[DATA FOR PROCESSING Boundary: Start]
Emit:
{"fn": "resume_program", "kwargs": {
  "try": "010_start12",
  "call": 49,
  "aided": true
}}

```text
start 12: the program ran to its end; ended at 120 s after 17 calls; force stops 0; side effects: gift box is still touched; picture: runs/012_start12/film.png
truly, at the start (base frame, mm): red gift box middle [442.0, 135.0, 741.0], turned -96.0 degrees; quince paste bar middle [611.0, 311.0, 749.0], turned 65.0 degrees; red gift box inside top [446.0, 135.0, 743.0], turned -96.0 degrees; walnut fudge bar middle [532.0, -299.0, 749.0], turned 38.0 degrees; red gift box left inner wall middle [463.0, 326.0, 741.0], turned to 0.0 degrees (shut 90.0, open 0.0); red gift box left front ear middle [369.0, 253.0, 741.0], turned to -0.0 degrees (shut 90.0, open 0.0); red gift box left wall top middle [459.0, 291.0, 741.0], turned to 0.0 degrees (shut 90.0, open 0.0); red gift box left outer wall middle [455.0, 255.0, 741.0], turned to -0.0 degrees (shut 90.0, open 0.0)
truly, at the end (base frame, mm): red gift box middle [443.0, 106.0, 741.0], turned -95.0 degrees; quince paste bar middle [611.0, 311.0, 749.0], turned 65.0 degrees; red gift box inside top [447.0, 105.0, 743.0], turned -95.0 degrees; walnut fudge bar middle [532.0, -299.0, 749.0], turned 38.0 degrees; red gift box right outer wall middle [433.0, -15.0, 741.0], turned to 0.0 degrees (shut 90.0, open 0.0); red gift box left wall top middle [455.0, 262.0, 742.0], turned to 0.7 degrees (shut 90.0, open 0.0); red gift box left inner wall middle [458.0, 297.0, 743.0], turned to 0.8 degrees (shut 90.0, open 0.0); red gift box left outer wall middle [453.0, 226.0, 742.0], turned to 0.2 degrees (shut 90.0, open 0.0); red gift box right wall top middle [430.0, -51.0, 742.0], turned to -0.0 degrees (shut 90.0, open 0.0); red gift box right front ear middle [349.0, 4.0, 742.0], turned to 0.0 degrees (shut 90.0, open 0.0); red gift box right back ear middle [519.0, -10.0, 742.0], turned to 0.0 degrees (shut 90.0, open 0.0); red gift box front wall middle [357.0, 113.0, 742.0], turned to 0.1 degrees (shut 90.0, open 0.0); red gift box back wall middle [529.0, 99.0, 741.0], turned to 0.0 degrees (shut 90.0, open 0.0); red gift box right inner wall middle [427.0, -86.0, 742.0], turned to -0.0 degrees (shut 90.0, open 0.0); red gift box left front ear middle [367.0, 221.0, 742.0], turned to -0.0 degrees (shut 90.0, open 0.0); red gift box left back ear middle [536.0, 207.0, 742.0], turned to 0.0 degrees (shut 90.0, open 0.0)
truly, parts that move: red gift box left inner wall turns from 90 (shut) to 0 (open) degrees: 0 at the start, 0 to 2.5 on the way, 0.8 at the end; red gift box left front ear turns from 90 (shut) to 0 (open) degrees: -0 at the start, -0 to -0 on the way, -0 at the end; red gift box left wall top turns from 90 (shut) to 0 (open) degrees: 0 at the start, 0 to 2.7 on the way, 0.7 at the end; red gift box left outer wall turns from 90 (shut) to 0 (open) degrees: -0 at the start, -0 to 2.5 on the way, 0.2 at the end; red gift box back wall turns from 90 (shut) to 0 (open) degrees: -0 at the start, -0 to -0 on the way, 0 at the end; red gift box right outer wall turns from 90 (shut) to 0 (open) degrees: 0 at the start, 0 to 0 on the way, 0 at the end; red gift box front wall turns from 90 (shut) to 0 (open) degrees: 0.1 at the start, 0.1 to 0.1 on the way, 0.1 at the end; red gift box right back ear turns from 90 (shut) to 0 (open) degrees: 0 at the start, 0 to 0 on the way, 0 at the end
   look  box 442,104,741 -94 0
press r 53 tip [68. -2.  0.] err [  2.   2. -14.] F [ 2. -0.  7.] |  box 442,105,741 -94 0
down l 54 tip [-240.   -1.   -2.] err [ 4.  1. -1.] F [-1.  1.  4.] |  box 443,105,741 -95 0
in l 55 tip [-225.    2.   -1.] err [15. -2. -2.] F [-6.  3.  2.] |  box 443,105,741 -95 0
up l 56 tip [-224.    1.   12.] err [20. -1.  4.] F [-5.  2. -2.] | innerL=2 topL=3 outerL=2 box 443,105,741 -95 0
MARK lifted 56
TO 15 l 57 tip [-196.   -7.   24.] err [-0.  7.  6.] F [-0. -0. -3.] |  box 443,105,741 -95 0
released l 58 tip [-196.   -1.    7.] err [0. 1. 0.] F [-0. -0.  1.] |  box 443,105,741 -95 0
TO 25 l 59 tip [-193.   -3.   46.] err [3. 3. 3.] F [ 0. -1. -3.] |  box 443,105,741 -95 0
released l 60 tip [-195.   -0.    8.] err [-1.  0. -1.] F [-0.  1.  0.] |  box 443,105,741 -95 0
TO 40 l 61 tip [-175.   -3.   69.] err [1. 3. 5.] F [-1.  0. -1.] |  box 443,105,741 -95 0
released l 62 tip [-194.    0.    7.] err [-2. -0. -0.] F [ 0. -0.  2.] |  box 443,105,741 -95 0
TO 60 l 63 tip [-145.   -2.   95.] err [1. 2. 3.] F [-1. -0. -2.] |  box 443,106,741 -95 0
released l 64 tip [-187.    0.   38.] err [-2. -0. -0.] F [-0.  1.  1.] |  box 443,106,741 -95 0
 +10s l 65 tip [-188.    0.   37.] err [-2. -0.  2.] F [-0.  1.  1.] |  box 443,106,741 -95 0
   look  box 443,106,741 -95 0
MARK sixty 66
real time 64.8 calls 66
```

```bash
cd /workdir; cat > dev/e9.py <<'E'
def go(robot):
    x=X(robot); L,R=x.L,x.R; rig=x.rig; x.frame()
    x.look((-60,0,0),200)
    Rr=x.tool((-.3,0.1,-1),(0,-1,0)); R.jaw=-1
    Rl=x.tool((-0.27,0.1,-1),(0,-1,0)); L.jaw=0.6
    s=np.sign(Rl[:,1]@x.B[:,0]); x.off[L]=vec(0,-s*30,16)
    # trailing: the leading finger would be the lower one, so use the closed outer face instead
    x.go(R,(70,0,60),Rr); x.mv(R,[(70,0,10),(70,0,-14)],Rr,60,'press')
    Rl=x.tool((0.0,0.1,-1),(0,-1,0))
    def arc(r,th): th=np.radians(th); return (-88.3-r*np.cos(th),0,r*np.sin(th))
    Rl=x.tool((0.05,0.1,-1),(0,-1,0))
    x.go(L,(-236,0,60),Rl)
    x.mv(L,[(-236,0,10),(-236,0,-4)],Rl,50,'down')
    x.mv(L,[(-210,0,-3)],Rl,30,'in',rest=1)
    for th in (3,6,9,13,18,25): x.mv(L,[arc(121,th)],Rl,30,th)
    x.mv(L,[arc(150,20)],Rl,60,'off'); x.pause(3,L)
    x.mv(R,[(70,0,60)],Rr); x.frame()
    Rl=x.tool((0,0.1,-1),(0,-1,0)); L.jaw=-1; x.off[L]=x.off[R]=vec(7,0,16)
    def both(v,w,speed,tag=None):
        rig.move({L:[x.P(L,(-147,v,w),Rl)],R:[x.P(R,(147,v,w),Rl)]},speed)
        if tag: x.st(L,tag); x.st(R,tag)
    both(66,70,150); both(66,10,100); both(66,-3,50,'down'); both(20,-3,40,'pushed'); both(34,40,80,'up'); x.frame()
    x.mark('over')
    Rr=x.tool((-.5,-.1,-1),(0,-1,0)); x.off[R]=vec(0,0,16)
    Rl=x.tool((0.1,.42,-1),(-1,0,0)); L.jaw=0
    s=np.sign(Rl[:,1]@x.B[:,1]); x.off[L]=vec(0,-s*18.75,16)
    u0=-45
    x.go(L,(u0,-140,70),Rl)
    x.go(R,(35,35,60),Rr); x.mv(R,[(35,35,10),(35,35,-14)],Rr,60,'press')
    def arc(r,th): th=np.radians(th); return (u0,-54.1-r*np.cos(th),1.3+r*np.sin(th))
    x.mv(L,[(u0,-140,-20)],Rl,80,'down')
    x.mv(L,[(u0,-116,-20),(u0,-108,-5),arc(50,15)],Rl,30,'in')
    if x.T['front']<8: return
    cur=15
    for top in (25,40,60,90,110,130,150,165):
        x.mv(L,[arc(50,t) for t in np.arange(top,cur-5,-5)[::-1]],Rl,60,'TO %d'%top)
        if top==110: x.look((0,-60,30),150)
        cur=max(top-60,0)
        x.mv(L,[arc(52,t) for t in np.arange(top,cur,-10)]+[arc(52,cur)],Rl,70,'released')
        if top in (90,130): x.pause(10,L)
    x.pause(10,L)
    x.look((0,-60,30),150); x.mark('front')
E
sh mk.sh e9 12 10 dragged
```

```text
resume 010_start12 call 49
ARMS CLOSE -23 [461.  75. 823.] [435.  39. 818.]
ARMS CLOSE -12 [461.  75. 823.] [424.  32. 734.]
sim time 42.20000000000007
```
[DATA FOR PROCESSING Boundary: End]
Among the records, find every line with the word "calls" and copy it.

start 12: the program ran to its end; ended at 120 s after 17 calls; force stops 0; side effects: gift box is still touched; picture: runs/012_start12/film.png
real time 64.8 calls 66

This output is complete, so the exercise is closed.